É curioso como as coisas acontecem. Quando Ricardo Salles era ministro do Meio Ambiente, o Brasil inteiro reagiu à sua declaração, durante a famosa reunião presidencial, propondo a desregulamentação das normas ambientais para “passar a boiada enquanto a mídia se preocupava com a pandemia”. A frase virou escândalo imediato e estampou as manchetes em toda mídia nacional. No entanto, quando situações semelhantes ocorrem em nível estadual, a repercussão é quase nula. Poucos veículos sequer mencionam o assunto. Foi o que aconteceu em São Paulo, em fevereiro de 2024, quando o CONSEMA transferiu o licenciamento ambiental, antes gerido pelo Estado, para os municípios. Agora, o governo do Paraná segue na mesma direção, com um projeto de lei enviado à Assembleia Legislativa para facilitar ao máximo o licenciamento e transferir sua gestão aos municípios.

Praia Deserta, Ilha do Superagui, Litoral do Paraná
Praia Deserta, Ilha do Superagui, Litoral do Paraná, será que Ratinho Júnior (PSD) quer um resort no local? Acervo MSF.

‘Restingas favorecem a proliferação de vetores que causam mal à saúde humana’

Antes de analisarmos o Projeto de Lei, vamos recordar que o governo do Paraná parece obtuso sobre questões ambientais e os serviços ecossistêmicos. Em 2020, o governo enviou um Decreto que favorecia ‘o manejo de restingas no litoral’, em outras palavras, a poda das restingas.

Segundo o governo do filho do apresentador de TV, ‘as restingas estariam  ‘favorecendo a proliferação de vetores que causam mal à saúde humana’, facilitando ‘crimes, como assaltos, estupros e uso de drogas’, além de haver ‘proliferação de espécies arbustivas exóticas’.
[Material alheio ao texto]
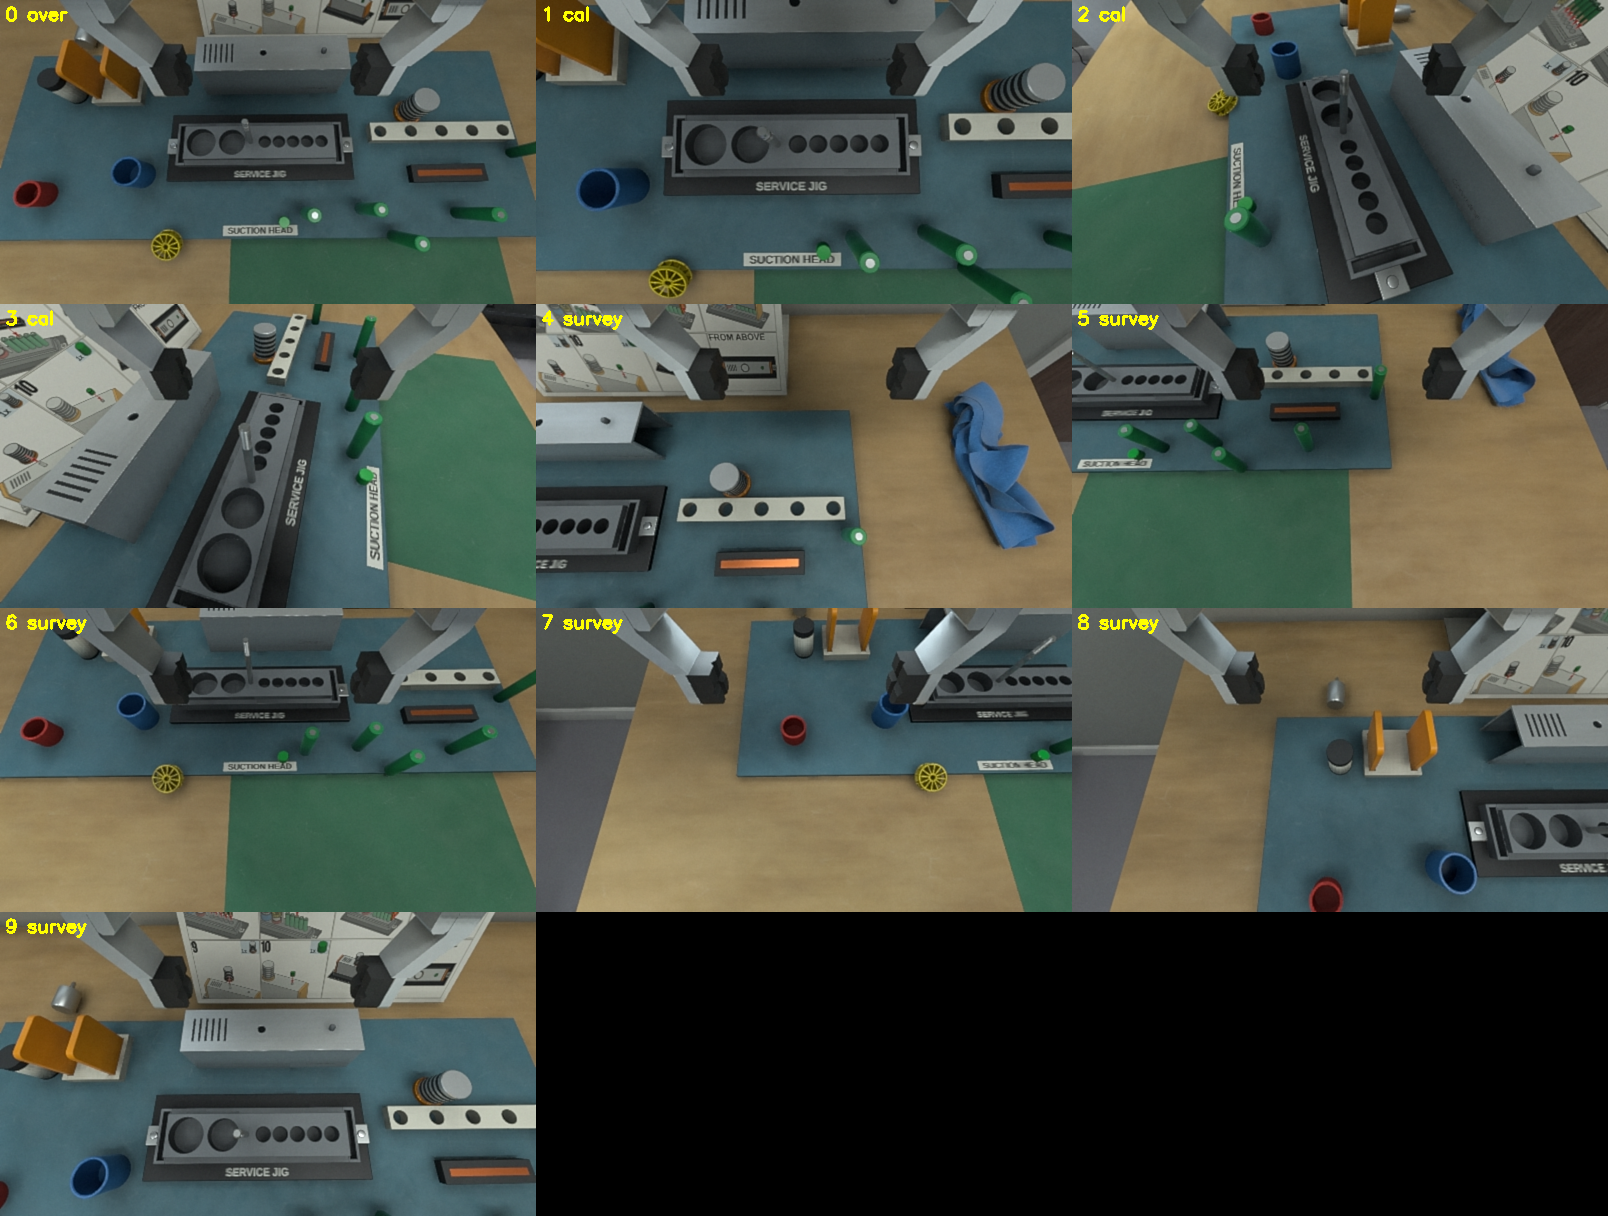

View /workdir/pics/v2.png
Poucas vezes ouvi tamanha patranha. Quer dizer que restingas causam mal à saúde? Ora, Governador, francamente…O caso gerou imediata reação da academia, com 28 professores da Universidade Federal do Paraná (UFPR), e membros do Ministério Público do Estado protestando. Eles publicaram nota afirmando que ‘a medida não tem qualquer embasamento técnico e é prejudicial para o ecossistema’.

Projeto de Lei Nº662/2024

Por que somos contrários ao licenciamento ambiental de responsabilidade dos municípios? Entre muitas outras, porque a maioria dos prefeitos do litoral ou são omissos quanto à especulação imobiliária, ou são eles mesmos que comandam o processo.

Em segundo, porque muitos prefeitos são pessoas humildes, às vezes sem quase nenhuma formação ou estudos. Assim, não compreendem o grave momento pelo qual passa a humanidade com o aquecimento global totalmente fora de controle. Uma das principais vítimas são os litorais mundo afora. Aqui, em Pindorama, obras mal feitas, ou a especulação e sua mania das casas pé na areia, resultaram na erosão em 60% de nossa zona costeira.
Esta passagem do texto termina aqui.